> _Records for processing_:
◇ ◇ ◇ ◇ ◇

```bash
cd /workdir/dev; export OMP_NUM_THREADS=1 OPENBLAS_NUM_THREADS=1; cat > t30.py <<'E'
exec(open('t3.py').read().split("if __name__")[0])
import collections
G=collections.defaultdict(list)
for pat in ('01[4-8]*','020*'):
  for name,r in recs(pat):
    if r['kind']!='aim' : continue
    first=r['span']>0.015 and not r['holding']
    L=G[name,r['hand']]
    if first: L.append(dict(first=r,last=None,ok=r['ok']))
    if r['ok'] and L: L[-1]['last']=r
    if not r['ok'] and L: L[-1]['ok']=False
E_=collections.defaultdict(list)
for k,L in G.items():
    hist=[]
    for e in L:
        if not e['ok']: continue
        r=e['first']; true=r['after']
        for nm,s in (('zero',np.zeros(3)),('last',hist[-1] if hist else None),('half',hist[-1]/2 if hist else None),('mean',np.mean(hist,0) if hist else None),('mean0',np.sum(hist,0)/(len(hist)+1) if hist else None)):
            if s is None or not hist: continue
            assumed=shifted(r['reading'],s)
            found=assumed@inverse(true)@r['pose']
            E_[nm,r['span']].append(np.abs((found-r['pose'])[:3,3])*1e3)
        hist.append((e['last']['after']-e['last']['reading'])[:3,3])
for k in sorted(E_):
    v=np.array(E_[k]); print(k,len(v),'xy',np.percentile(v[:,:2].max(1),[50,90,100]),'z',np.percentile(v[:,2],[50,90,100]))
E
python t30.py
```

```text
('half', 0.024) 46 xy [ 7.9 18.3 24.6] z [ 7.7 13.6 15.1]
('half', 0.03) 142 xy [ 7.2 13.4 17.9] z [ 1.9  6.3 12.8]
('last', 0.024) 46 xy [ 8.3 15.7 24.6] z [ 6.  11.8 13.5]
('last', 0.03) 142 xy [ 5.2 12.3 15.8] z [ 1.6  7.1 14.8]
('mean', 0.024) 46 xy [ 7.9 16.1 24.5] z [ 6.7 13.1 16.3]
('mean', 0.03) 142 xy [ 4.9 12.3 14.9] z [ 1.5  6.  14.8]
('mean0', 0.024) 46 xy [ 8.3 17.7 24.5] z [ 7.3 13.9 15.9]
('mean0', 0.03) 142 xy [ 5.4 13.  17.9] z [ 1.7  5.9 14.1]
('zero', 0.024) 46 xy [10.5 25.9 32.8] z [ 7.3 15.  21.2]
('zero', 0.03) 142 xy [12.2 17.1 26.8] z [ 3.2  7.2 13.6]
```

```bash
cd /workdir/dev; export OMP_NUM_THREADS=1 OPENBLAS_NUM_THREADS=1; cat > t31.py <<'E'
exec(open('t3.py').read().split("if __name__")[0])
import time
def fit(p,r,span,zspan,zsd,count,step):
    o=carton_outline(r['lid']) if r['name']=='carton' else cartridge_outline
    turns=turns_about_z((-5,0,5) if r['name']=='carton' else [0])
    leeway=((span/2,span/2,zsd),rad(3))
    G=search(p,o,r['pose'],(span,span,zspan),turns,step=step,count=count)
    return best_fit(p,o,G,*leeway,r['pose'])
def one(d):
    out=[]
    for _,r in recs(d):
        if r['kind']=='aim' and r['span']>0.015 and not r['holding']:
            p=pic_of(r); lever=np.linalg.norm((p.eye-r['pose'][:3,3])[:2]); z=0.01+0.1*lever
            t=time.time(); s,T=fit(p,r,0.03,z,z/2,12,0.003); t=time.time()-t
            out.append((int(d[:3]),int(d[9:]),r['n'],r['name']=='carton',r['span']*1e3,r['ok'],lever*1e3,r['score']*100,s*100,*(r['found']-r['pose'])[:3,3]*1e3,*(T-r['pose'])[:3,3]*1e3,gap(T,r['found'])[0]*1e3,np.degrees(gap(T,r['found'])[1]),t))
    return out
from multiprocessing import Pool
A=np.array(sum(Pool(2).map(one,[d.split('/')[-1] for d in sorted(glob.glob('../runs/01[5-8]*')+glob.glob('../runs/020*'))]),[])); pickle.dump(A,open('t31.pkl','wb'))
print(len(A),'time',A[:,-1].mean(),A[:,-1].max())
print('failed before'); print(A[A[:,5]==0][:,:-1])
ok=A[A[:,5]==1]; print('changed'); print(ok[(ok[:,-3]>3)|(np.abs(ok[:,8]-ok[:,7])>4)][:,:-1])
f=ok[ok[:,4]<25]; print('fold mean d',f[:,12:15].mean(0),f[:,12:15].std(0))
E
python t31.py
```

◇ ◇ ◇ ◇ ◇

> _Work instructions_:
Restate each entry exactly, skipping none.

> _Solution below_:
```bash
cd /workdir/dev; export OMP_NUM_THREADS=1 OPENBLAS_NUM_THREADS=1; cat > t30.py <<'E'
exec(open('t3.py').read().split("if __name__")[0])
import collections
G=collections.defaultdict(list)
for pat in ('01[4-8]*','020*'):
  for name,r in recs(pat):
    if r['kind']!='aim' : continue
    first=r['span']>0.015 and not r['holding']
    L=G[name,r['hand']]
    if first: L.append(dict(first=r,last=None,ok=r['ok']))
    if r['ok'] and L: L[-1]['last']=r
    if not r['ok'] and L: L[-1]['ok']=False
E_=collections.defaultdict(list)
for k,L in G.items():
    hist=[]
    for e in L:
        if not e['ok']: continue
        r=e['first']; true=r['after']
        for nm,s in (('zero',np.zeros(3)),('last',hist[-1] if hist else None),('half',hist[-1]/2 if hist else None),('mean',np.mean(hist,0) if hist else None),('mean0',np.sum(hist,0)/(len(hist)+1) if hist else None)):
            if s is None or not hist: continue
            assumed=shifted(r['reading'],s)
            found=assumed@inverse(true)@r['pose']
            E_[nm,r['span']].append(np.abs((found-r['pose'])[:3,3])*1e3)
        hist.append((e['last']['after']-e['last']['reading'])[:3,3])
for k in sorted(E_):
    v=np.array(E_[k]); print(k,len(v),'xy',np.percentile(v[:,:2].max(1),[50,90,100]),'z',np.percentile(v[:,2],[50,90,100]))
E
python t30.py
```

```text
('half', 0.024) 46 xy [ 7.9 18.3 24.6] z [ 7.7 13.6 15.1]
('half', 0.03) 142 xy [ 7.2 13.4 17.9] z [ 1.9  6.3 12.8]
('last', 0.024) 46 xy [ 8.3 15.7 24.6] z [ 6.  11.8 13.5]
('last', 0.03) 142 xy [ 5.2 12.3 15.8] z [ 1.6  7.1 14.8]
('mean', 0.024) 46 xy [ 7.9 16.1 24.5] z [ 6.7 13.1 16.3]
('mean', 0.03) 142 xy [ 4.9 12.3 14.9] z [ 1.5  6.  14.8]
('mean0', 0.024) 46 xy [ 8.3 17.7 24.5] z [ 7.3 13.9 15.9]
('mean0', 0.03) 142 xy [ 5.4 13.  17.9] z [ 1.7  5.9 14.1]
('zero', 0.024) 46 xy [10.5 25.9 32.8] z [ 7.3 15.  21.2]
('zero', 0.03) 142 xy [12.2 17.1 26.8] z [ 3.2  7.2 13.6]
```

```bash
cd /workdir/dev; export OMP_NUM_THREADS=1 OPENBLAS_NUM_THREADS=1; cat > t31.py <<'E'
exec(open('t3.py').read().split("if __name__")[0])
import time
def fit(p,r,span,zspan,zsd,count,step):
    o=carton_outline(r['lid']) if r['name']=='carton' else cartridge_outline
    turns=turns_about_z((-5,0,5) if r['name']=='carton' else [0])
    leeway=((span/2,span/2,zsd),rad(3))
    G=search(p,o,r['pose'],(span,span,zspan),turns,step=step,count=count)
    return best_fit(p,o,G,*leeway,r['pose'])
def one(d):
    out=[]
    for _,r in recs(d):
        if r['kind']=='aim' and r['span']>0.015 and not r['holding']:
            p=pic_of(r); lever=np.linalg.norm((p.eye-r['pose'][:3,3])[:2]); z=0.01+0.1*lever
            t=time.time(); s,T=fit(p,r,0.03,z,z/2,12,0.003); t=time.time()-t
            out.append((int(d[:3]),int(d[9:]),r['n'],r['name']=='carton',r['span']*1e3,r['ok'],lever*1e3,r['score']*100,s*100,*(r['found']-r['pose'])[:3,3]*1e3,*(T-r['pose'])[:3,3]*1e3,gap(T,r['found'])[0]*1e3,np.degrees(gap(T,r['found'])[1]),t))
    return out
from multiprocessing import Pool
A=np.array(sum(Pool(2).map(one,[d.split('/')[-1] for d in sorted(glob.glob('../runs/01[5-8]*')+glob.glob('../runs/020*'))]),[])); pickle.dump(A,open('t31.pkl','wb'))
print(len(A),'time',A[:,-1].mean(),A[:,-1].max())
print('failed before'); print(A[A[:,5]==0][:,:-1])
ok=A[A[:,5]==1]; print('changed'); print(ok[(ok[:,-3]>3)|(np.abs(ok[:,8]-ok[:,7])>4)][:,:-1])
f=ok[ok[:,4]<25]; print('fold mean d',f[:,12:15].mean(0),f[:,12:15].std(0))
E
python t31.py
```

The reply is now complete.